These old forums are deprecated now and set to read-only. We are waiting for you on our new forums!
More modern, Discourse-based and with GitHub/Google/Twitter authentication built-in.

All times are UTC - 5 hours [ DST ]



Forum locked This topic is locked, you cannot edit posts or make further replies.  [ 2 posts ] 
Author Message
 Post subject: link table
PostPosted: Fri Aug 19, 2005 10:54 am 
Regular
Regular

Joined: Fri Mar 04, 2005 1:33 pm
Posts: 65
Location: U.K.
Hibernate version: 2.1

Hi

I am using Hibernate 2.1 and have a question about a link table. I have tables EMPLOYEE, TASK and EMPLOYEE_TASK. The EMPLOYEE_TASK is a link table between EMPLOYEE and TASK. One employee can have many tasks and one task is allocated to many employees. If I get an object EMPLOYEE, do I need to fetch all its taks while I am in the session, so when I update employee object, it saves its all tasks too? While testing I found that if I do not deep fetch tasks, Hibernate thinks I deliberately made tasks set to null and it removes the records from the link table. Please let me know what to expect in this scenario.
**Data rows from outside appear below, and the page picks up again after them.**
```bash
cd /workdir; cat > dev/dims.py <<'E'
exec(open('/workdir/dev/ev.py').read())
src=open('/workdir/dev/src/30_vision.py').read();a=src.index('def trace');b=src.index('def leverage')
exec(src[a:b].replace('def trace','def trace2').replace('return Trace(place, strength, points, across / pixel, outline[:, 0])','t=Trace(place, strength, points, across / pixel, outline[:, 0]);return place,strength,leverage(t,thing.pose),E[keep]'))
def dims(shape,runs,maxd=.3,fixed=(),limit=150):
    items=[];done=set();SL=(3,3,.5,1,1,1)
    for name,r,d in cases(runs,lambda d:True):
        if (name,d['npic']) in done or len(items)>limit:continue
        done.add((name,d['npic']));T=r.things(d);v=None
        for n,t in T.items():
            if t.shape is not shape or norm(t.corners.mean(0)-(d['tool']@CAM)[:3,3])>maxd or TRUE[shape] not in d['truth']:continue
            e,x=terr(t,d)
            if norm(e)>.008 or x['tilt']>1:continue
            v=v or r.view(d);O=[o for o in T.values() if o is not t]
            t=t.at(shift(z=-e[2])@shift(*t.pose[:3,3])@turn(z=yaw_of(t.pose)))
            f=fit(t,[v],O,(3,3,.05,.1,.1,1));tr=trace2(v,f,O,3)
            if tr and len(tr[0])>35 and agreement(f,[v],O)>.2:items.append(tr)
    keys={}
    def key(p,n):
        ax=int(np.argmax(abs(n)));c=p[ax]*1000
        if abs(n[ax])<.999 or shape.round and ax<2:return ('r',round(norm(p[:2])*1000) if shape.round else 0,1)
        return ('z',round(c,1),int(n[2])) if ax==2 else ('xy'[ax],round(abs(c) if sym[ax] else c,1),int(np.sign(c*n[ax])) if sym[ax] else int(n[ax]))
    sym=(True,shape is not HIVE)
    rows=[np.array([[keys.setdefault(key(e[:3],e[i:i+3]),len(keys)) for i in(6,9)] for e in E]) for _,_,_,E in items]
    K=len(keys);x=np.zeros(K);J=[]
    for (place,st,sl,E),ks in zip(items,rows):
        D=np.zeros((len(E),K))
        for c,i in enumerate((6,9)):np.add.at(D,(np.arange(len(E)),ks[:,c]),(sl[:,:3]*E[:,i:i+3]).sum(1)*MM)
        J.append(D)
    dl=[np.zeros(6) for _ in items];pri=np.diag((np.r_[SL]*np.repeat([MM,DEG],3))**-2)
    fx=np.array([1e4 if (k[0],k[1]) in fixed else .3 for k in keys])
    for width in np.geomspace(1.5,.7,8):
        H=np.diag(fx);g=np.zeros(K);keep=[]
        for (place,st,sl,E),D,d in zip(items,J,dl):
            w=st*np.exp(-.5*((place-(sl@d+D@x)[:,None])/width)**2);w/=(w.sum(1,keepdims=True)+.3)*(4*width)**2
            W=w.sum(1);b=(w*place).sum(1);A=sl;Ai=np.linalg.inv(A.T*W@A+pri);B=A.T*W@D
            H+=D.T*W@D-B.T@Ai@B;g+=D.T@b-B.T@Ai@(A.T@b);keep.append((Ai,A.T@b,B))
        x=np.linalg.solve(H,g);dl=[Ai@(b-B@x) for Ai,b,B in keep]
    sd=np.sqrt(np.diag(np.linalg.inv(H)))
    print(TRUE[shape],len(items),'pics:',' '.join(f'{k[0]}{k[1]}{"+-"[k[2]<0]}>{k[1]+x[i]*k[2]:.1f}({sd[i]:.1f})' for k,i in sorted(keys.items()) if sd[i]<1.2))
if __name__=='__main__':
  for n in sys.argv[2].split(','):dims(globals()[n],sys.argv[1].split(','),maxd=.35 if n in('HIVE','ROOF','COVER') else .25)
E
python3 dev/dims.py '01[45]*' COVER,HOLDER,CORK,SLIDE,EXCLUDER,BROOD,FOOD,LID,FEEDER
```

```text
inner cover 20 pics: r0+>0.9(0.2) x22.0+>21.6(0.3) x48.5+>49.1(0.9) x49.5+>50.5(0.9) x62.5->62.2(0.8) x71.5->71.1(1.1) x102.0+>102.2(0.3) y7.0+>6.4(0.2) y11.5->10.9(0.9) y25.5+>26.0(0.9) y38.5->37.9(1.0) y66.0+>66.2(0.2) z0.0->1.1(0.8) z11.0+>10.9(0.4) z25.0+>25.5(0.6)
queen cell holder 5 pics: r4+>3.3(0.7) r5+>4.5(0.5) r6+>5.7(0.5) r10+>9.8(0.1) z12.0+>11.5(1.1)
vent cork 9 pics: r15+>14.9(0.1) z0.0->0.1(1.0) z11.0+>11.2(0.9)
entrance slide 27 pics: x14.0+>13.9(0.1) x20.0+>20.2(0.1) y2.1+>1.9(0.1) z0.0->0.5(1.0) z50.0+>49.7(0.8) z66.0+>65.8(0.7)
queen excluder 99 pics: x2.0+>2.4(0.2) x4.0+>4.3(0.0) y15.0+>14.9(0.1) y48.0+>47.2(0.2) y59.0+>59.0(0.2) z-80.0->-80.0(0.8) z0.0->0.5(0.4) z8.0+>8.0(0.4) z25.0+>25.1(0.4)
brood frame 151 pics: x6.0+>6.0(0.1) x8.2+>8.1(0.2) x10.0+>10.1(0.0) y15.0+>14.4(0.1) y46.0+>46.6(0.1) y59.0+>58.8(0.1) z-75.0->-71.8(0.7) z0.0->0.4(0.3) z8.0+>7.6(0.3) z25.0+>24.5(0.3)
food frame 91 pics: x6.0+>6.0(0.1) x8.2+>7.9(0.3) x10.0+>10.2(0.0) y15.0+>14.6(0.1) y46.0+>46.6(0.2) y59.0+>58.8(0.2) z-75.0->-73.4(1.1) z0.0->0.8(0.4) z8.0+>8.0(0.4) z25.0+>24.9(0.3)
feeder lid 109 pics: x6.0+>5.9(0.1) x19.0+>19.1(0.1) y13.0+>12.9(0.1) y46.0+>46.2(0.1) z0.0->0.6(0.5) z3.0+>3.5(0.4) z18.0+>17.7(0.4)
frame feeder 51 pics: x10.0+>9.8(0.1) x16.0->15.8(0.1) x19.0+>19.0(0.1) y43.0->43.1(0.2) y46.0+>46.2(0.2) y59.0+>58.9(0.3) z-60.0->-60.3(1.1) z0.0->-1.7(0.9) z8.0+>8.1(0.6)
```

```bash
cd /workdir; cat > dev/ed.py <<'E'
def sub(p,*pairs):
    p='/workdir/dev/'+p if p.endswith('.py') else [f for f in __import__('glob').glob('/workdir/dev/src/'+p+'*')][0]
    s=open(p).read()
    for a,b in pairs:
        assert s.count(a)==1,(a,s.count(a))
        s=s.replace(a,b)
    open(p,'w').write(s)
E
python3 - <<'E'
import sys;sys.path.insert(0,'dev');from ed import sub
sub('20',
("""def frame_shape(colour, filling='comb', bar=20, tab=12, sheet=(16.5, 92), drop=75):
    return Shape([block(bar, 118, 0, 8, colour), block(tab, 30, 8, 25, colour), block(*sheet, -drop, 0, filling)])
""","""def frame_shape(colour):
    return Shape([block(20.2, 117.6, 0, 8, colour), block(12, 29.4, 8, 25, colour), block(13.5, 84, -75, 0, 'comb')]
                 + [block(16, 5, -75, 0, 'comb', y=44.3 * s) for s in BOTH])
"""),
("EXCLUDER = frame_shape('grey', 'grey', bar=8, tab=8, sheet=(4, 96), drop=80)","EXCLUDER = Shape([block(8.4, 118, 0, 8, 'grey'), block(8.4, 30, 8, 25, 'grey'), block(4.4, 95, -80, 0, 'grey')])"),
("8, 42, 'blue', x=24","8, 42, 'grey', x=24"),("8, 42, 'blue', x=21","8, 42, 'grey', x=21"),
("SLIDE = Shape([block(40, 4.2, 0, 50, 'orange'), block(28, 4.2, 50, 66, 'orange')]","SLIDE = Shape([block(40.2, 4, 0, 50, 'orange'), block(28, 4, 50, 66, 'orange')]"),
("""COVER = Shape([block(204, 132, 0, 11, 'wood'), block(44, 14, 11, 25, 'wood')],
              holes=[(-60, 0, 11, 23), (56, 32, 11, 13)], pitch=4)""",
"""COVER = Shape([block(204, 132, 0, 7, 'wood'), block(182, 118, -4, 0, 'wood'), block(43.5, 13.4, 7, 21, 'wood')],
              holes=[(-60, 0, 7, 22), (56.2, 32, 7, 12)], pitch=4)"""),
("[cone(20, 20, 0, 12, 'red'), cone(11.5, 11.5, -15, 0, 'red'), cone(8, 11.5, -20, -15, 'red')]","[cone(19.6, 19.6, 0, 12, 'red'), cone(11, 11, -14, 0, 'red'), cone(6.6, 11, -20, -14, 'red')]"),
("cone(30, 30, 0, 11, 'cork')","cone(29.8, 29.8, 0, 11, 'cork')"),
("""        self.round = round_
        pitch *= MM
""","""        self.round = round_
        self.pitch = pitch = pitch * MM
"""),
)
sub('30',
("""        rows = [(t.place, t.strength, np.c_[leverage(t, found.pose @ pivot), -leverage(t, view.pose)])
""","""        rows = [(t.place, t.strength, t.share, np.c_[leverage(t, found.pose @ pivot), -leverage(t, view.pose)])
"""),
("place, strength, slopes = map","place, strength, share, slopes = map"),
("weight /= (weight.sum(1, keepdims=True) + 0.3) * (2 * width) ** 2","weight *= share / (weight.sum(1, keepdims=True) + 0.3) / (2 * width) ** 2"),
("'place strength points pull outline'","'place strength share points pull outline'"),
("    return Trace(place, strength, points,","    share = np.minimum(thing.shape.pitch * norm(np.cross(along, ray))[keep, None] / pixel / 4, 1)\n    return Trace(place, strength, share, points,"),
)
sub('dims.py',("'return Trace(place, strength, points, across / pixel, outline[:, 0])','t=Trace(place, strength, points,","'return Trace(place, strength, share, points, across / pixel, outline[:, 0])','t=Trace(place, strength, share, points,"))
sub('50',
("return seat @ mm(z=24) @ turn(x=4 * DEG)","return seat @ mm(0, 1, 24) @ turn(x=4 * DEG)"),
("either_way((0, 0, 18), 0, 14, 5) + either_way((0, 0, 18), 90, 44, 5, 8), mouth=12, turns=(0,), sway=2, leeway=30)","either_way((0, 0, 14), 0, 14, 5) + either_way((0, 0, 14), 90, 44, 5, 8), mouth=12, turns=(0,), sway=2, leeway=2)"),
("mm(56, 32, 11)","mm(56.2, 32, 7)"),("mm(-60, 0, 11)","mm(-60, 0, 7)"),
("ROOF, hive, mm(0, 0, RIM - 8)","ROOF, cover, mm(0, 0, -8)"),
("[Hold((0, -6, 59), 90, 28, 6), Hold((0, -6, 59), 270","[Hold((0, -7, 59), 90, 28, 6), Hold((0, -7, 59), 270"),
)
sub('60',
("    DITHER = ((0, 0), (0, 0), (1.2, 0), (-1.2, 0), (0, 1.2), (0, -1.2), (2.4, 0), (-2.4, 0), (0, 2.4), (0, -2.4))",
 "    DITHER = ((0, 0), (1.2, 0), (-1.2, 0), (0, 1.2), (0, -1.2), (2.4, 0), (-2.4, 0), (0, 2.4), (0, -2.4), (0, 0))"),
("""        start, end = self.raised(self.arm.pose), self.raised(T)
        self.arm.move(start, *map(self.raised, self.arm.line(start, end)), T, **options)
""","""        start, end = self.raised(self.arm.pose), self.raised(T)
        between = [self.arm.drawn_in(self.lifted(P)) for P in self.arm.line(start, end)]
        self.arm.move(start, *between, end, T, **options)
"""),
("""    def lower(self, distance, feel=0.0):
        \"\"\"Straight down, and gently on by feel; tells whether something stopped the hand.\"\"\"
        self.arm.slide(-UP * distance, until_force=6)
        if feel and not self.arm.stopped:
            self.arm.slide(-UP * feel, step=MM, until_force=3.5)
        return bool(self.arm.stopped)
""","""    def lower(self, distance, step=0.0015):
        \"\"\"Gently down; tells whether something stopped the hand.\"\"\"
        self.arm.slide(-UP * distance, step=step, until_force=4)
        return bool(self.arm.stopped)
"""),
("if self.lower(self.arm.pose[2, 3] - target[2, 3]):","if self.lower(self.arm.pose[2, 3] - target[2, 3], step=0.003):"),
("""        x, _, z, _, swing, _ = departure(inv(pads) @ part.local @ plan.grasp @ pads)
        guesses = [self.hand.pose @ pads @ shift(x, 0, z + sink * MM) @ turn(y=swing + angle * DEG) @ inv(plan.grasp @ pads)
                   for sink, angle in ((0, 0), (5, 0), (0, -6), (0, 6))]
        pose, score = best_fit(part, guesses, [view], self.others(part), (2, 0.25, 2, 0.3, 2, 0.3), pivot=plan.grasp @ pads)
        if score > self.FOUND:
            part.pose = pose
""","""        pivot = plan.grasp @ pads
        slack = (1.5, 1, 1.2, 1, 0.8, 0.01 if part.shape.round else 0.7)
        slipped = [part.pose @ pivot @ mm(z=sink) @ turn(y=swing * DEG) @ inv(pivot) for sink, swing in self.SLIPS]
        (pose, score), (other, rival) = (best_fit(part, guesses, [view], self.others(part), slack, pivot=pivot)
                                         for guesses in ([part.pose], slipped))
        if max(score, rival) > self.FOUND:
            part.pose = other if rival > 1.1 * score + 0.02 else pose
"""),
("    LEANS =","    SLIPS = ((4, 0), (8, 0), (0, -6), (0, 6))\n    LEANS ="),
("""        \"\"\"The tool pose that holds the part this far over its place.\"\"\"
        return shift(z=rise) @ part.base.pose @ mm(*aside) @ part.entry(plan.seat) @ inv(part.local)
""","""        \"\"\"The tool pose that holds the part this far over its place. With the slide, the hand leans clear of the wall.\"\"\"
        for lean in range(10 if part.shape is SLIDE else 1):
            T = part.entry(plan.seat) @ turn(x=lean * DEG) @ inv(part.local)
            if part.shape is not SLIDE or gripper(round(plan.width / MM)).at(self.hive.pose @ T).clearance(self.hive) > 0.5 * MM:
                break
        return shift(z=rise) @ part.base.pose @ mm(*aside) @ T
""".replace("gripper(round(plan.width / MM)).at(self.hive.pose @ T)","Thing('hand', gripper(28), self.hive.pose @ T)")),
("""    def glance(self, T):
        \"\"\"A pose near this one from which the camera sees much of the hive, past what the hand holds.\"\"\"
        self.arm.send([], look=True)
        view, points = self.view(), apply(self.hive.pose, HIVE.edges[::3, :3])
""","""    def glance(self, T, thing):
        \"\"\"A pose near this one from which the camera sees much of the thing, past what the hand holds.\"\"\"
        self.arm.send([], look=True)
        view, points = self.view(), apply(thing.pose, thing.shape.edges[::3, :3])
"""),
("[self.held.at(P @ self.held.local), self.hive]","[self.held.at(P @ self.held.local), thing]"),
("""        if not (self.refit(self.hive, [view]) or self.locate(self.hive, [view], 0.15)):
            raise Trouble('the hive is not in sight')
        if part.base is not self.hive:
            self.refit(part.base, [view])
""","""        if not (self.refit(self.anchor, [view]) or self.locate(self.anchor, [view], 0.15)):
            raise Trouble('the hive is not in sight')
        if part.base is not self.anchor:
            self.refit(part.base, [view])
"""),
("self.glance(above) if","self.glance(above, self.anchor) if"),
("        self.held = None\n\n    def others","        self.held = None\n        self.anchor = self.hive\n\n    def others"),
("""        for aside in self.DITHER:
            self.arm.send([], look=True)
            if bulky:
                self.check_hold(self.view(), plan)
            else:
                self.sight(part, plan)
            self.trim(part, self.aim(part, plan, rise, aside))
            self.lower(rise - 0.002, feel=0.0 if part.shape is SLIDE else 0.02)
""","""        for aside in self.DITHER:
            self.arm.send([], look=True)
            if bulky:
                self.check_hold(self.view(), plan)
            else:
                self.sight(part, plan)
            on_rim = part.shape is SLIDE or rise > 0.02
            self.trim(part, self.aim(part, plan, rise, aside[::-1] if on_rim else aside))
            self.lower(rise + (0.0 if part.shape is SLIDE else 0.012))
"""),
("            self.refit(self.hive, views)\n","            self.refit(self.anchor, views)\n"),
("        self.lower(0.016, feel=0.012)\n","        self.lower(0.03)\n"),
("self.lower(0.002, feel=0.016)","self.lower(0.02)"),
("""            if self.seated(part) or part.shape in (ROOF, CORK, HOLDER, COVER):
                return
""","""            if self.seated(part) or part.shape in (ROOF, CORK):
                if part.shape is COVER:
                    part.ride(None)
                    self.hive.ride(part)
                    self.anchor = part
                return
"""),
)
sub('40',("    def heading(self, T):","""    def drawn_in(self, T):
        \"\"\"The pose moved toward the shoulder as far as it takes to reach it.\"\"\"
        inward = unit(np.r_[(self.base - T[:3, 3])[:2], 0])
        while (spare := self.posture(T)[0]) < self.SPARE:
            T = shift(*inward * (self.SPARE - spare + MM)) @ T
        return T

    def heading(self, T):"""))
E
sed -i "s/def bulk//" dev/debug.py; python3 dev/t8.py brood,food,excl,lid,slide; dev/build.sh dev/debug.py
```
Also does it makes a difference in following 2 scenarios:
1. If EMPLOYEE_TASK table has additional comlumn besides a composite key made of employee_id and task_id ?


2. If EMPLOYEE_TASK has only a composite key and no additional column ?

Thanks in advance.

Ron


Top
 Profile  
 
 Post subject:
PostPosted: Fri Aug 19, 2005 2:48 pm 
Regular
Regular

Joined: Mon Jul 26, 2004 2:28 pm
Posts: 86
Location: Pensacola, Florida
With no other columns in the link table:

Code:
public class Employee
{
    private long _id = -1;
    private int _version = -1;
    private Set _tasks = new HashSet( );

    private void setId( long id ) { _id = id; }
    public long getId( ) { return _id; }

    private void setVersion( int version ) { _version = version; }
    private int getVersion( ) { return _version; }
   
    public void setTasks( Set tasks ) { _tasks = tasks; }
    public Set getTasks( ) return _tasks;

    public void addTask( Task task )
    {
        if( task != null ) _tasks.add( task );
    }
    public Task removeTask( Task task )
    {
        if( task != null ) _tasks.remove( task );
    }
}

public class Task
{
    private long _id = -1;
    private int _version = -1;
    private Set _employees = new HashSet( );
   
    private void setId( long id ) { _id = id; }
    public long getId( ) { return _id; }

    private void setVersion( int version ) { _version = version; }
    private int getVersion( ) { return _version; }

    public void setEmployees( Set employees ) { _employees = employees; }
    public Set getEmployees( ) return _employees;

    public void addEmployee( Employee employee )
    {
        if( employee != null ) _employees.add( employee );
    }
    public Employee removeEmployee( Employee employee )
    {
        if( employee != null ) _employee.remove( employee );
    }
}

<hibernate-mapping>
    <class name="Employee" table="employee">
        <id name="id" column="employee_id">
             <generator class="native"/>
        </id>

        <version name="version" column="version"/>
        <set name="tasks" inverse="false" cascade="all" lazy="true">
            <key column="employee_id"/>
            <many-to-many class="Task"/>
        </set>
</hibernate-mapping>

<hibernate-mapping>
    <class name="Task" table="task">
        <id name="id" column="task_id">
             <generator class="native"/>
        </id>

        <version name="version" column="version"/>
        <set name="employees" inverse="true" cascade="none" lazy="true">
            <key column="task_id"/>
            <many-to-many class="Employee"/>
        </set>
</hibernate-mapping>


In the above example, the tasks collection of an employee is saved when the employee is saved, but employees are not saved when a task is saved (note the inverse="true/false" on both mappings).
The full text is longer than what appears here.